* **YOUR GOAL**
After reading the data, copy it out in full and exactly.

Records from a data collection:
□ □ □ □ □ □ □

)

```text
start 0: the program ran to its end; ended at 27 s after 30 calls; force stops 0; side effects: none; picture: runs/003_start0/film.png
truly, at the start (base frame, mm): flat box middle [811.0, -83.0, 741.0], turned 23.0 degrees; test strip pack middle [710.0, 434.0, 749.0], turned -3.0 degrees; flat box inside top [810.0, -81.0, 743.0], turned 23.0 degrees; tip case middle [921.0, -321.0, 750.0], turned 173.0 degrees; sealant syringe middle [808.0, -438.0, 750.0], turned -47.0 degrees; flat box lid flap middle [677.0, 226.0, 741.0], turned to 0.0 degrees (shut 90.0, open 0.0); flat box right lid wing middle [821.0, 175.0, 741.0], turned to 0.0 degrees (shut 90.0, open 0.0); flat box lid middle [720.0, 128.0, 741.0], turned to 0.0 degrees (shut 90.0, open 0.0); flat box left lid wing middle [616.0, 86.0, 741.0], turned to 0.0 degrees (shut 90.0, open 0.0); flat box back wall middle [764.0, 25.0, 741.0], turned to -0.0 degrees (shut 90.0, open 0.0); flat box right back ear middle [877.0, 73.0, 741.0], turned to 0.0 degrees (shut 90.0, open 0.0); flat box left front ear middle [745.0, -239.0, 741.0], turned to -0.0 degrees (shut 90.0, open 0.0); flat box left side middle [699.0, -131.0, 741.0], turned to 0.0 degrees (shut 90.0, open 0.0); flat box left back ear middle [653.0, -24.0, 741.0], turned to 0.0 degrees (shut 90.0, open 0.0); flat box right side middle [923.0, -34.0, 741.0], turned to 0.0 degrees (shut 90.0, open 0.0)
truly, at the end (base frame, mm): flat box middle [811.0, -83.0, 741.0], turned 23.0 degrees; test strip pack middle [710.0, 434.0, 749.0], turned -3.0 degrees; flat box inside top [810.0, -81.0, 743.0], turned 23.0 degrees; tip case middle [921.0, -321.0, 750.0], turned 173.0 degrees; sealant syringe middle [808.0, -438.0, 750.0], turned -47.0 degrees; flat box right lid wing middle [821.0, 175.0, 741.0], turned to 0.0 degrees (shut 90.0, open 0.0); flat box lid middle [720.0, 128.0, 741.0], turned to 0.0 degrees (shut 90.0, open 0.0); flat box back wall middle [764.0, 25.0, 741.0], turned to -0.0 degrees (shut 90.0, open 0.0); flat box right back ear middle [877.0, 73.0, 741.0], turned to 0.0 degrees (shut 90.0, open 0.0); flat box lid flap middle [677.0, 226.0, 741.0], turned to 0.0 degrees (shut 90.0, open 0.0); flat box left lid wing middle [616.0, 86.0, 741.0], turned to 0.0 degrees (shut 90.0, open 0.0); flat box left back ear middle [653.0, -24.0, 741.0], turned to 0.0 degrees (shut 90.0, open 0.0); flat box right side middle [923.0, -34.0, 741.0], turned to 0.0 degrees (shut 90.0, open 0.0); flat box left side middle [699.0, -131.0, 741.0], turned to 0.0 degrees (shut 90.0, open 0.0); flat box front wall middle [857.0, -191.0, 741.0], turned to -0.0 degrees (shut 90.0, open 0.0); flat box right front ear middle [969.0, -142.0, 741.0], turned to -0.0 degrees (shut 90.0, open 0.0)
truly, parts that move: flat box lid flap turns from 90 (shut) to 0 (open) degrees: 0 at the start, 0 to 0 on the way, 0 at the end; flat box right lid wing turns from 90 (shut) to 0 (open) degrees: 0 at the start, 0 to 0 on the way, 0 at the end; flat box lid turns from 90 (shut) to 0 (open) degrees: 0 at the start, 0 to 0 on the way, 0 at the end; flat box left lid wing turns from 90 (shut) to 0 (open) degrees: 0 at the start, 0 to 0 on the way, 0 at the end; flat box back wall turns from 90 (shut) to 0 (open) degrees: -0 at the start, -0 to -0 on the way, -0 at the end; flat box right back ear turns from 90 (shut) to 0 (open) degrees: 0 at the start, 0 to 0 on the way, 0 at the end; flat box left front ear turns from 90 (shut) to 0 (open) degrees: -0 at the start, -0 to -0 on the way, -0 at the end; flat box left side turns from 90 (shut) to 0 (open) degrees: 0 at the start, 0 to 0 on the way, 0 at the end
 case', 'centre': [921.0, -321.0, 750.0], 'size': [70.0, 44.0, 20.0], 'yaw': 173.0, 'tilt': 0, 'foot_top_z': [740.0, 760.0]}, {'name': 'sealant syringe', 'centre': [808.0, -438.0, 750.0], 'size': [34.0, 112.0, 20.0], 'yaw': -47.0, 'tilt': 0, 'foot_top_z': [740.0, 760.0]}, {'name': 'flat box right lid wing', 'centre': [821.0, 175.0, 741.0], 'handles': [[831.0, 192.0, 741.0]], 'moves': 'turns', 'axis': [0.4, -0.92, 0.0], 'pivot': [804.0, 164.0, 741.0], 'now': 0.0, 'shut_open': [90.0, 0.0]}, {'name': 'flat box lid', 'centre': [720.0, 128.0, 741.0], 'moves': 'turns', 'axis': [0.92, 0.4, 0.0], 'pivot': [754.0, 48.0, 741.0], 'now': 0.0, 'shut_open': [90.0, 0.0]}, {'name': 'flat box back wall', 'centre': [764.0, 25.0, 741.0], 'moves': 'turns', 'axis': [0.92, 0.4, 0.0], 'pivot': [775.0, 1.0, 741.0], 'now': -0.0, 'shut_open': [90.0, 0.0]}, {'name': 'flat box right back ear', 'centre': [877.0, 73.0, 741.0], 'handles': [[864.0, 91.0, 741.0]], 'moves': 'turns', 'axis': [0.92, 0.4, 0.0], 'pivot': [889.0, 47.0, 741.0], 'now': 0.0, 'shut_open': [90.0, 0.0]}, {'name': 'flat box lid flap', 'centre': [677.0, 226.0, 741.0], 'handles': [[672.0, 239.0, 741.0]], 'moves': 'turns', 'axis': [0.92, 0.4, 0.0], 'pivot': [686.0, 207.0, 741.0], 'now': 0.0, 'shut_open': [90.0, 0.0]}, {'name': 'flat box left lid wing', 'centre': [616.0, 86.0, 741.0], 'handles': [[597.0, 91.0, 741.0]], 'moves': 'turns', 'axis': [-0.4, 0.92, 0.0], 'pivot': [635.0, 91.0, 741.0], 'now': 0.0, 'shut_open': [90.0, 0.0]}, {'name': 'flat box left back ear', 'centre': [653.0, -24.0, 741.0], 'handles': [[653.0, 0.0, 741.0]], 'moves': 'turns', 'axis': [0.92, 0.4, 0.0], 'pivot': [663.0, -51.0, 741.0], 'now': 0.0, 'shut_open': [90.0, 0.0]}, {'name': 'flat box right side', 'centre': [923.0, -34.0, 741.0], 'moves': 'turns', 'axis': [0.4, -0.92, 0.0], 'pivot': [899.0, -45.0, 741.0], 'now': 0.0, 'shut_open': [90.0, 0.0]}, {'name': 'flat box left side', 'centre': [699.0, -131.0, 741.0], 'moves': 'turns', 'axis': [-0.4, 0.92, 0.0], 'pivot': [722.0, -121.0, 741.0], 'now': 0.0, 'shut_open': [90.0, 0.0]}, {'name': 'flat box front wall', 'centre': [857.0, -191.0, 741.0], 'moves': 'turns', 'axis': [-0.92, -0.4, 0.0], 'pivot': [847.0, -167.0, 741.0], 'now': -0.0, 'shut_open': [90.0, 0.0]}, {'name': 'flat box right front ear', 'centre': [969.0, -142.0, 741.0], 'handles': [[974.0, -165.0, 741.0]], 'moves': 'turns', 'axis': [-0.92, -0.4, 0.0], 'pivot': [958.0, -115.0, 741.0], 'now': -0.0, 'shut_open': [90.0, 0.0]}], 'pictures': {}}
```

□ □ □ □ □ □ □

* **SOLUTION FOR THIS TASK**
)

```text
start 0: the program ran to its end; ended at 27 s after 30 calls; force stops 0; side effects: none; picture: runs/003_start0/film.png
truly, at the start (base frame, mm): flat box middle [811.0, -83.0, 741.0], turned 23.0 degrees; test strip pack middle [710.0, 434.0, 749.0], turned -3.0 degrees; flat box inside top [810.0, -81.0, 743.0], turned 23.0 degrees; tip case middle [921.0, -321.0, 750.0], turned 173.0 degrees; sealant syringe middle [808.0, -438.0, 750.0], turned -47.0 degrees; flat box lid flap middle [677.0, 226.0, 741.0], turned to 0.0 degrees (shut 90.0, open 0.0); flat box right lid wing middle [821.0, 175.0, 741.0], turned to 0.0 degrees (shut 90.0, open 0.0); flat box lid middle [720.0, 128.0, 741.0], turned to 0.0 degrees (shut 90.0, open 0.0); flat box left lid wing middle [616.0, 86.0, 741.0], turned to 0.0 degrees (shut 90.0, open 0.0); flat box back wall middle [764.0, 25.0, 741.0], turned to -0.0 degrees (shut 90.0, open 0.0); flat box right back ear middle [877.0, 73.0, 741.0], turned to 0.0 degrees (shut 90.0, open 0.0); flat box left front ear middle [745.0, -239.0, 741.0], turned to -0.0 degrees (shut 90.0, open 0.0); flat box left side middle [699.0, -131.0, 741.0], turned to 0.0 degrees (shut 90.0, open 0.0); flat box left back ear middle [653.0, -24.0, 741.0], turned to 0.0 degrees (shut 90.0, open 0.0); flat box right side middle [923.0, -34.0, 741.0], turned to 0.0 degrees (shut 90.0, open 0.0)
truly, at the end (base frame, mm): flat box middle [811.0, -83.0, 741.0], turned 23.0 degrees; test strip pack middle [710.0, 434.0, 749.0], turned -3.0 degrees; flat box inside top [810.0, -81.0, 743.0], turned 23.0 degrees; tip case middle [921.0, -321.0, 750.0], turned 173.0 degrees; sealant syringe middle [808.0, -438.0, 750.0], turned -47.0 degrees; flat box right lid wing middle [821.0, 175.0, 741.0], turned to 0.0 degrees (shut 90.0, open 0.0); flat box lid middle [720.0, 128.0, 741.0], turned to 0.0 degrees (shut 90.0, open 0.0); flat box back wall middle [764.0, 25.0, 741.0], turned to -0.0 degrees (shut 90.0, open 0.0); flat box right back ear middle [877.0, 73.0, 741.0], turned to 0.0 degrees (shut 90.0, open 0.0); flat box lid flap middle [677.0, 226.0, 741.0], turned to 0.0 degrees (shut 90.0, open 0.0); flat box left lid wing middle [616.0, 86.0, 741.0], turned to 0.0 degrees (shut 90.0, open 0.0); flat box left back ear middle [653.0, -24.0, 741.0], turned to 0.0 degrees (shut 90.0, open 0.0); flat box right side middle [923.0, -34.0, 741.0], turned to 0.0 degrees (shut 90.0, open 0.0); flat box left side middle [699.0, -131.0, 741.0], turned to 0.0 degrees (shut 90.0, open 0.0); flat box front wall middle [857.0, -191.0, 741.0], turned to -0.0 degrees (shut 90.0, open 0.0); flat box right front ear middle [969.0, -142.0, 741.0], turned to -0.0 degrees (shut 90.0, open 0.0)
truly, parts that move: flat box lid flap turns from 90 (shut) to 0 (open) degrees: 0 at the start, 0 to 0 on the way, 0 at the end; flat box right lid wing turns from 90 (shut) to 0 (open) degrees: 0 at the start, 0 to 0 on the way, 0 at the end; flat box lid turns from 90 (shut) to 0 (open) degrees: 0 at the start, 0 to 0 on the way, 0 at the end; flat box left lid wing turns from 90 (shut) to 0 (open) degrees: 0 at the start, 0 to 0 on the way, 0 at the end; flat box back wall turns from 90 (shut) to 0 (open) degrees: -0 at the start, -0 to -0 on the way, -0 at the end; flat box right back ear turns from 90 (shut) to 0 (open) degrees: 0 at the start, 0 to 0 on the way, 0 at the end; flat box left front ear turns from 90 (shut) to 0 (open) degrees: -0 at the start, -0 to -0 on the way, -0 at the end; flat box left side turns from 90 (shut) to 0 (open) degrees: 0 at the start, 0 to 0 on the way, 0 at the end
 case', 'centre': [921.0, -321.0, 750.0], 'size': [70.0, 44.0, 20.0], 'yaw': 173.0, 'tilt': 0, 'foot_top_z': [740.0, 760.0]}, {'name': 'sealant syringe', 'centre': [808.0, -438.0, 750.0], 'size': [34.0, 112.0, 20.0], 'yaw': -47.0, 'tilt': 0, 'foot_top_z': [740.0, 760.0]}, {'name': 'flat box right lid wing', 'centre': [821.0, 175.0, 741.0], 'handles': [[831.0, 192.0, 741.0]], 'moves': 'turns', 'axis': [0.4, -0.92, 0.0], 'pivot': [804.0, 164.0, 741.0], 'now': 0.0, 'shut_open': [90.0, 0.0]}, {'name': 'flat box lid', 'centre': [720.0, 128.0, 741.0], 'moves': 'turns', 'axis': [0.92, 0.4, 0.0], 'pivot': [754.0, 48.0, 741.0], 'now': 0.0, 'shut_open': [90.0, 0.0]}, {'name': 'flat box back wall', 'centre': [764.0, 25.0, 741.0], 'moves': 'turns', 'axis': [0.92, 0.4, 0.0], 'pivot': [775.0, 1.0, 741.0], 'now': -0.0, 'shut_open': [90.0, 0.0]}, {'name': 'flat box right back ear', 'centre': [877.0, 73.0, 741.0], 'handles': [[864.0, 91.0, 741.0]], 'moves': 'turns', 'axis': [0.92, 0.4, 0.0], 'pivot': [889.0, 47.0, 741.0], 'now': 0.0, 'shut_open': [90.0, 0.0]}, {'name': 'flat box lid flap', 'centre': [677.0, 226.0, 741.0], 'handles': [[672.0, 239.0, 741.0]], 'moves': 'turns', 'axis': [0.92, 0.4, 0.0], 'pivot': [686.0, 207.0, 741.0], 'now': 0.0, 'shut_open': [90.0, 0.0]}, {'name': 'flat box left lid wing', 'centre': [616.0, 86.0, 741.0], 'handles': [[597.0, 91.0, 741.0]], 'moves': 'turns', 'axis': [-0.4, 0.92, 0.0], 'pivot': [635.0, 91.0, 741.0], 'now': 0.0, 'shut_open': [90.0, 0.0]}, {'name': 'flat box left back ear', 'centre': [653.0, -24.0, 741.0], 'handles': [[653.0, 0.0, 741.0]], 'moves': 'turns', 'axis': [0.92, 0.4, 0.0], 'pivot': [663.0, -51.0, 741.0], 'now': 0.0, 'shut_open': [90.0, 0.0]}, {'name': 'flat box right side', 'centre': [923.0, -34.0, 741.0], 'moves': 'turns', 'axis': [0.4, -0.92, 0.0], 'pivot': [899.0, -45.0, 741.0], 'now': 0.0, 'shut_open': [90.0, 0.0]}, {'name': 'flat box left side', 'centre': [699.0, -131.0, 741.0], 'moves': 'turns', 'axis': [-0.4, 0.92, 0.0], 'pivot': [722.0, -121.0, 741.0], 'now': 0.0, 'shut_open': [90.0, 0.0]}, {'name': 'flat box front wall', 'centre': [857.0, -191.0, 741.0], 'moves': 'turns', 'axis': [-0.92, -0.4, 0.0], 'pivot': [847.0, -167.0, 741.0], 'now': -0.0, 'shut_open': [90.0, 0.0]}, {'name': 'flat box right front ear', 'centre': [969.0, -142.0, 741.0], 'handles': [[974.0, -165.0, 741.0]], 'moves': 'turns', 'axis': [-0.92, -0.4, 0.0], 'pivot': [958.0, -115.0, 741.0], 'now': -0.0, 'shut_open': [90.0, 0.0]}], 'pictures': {}}
```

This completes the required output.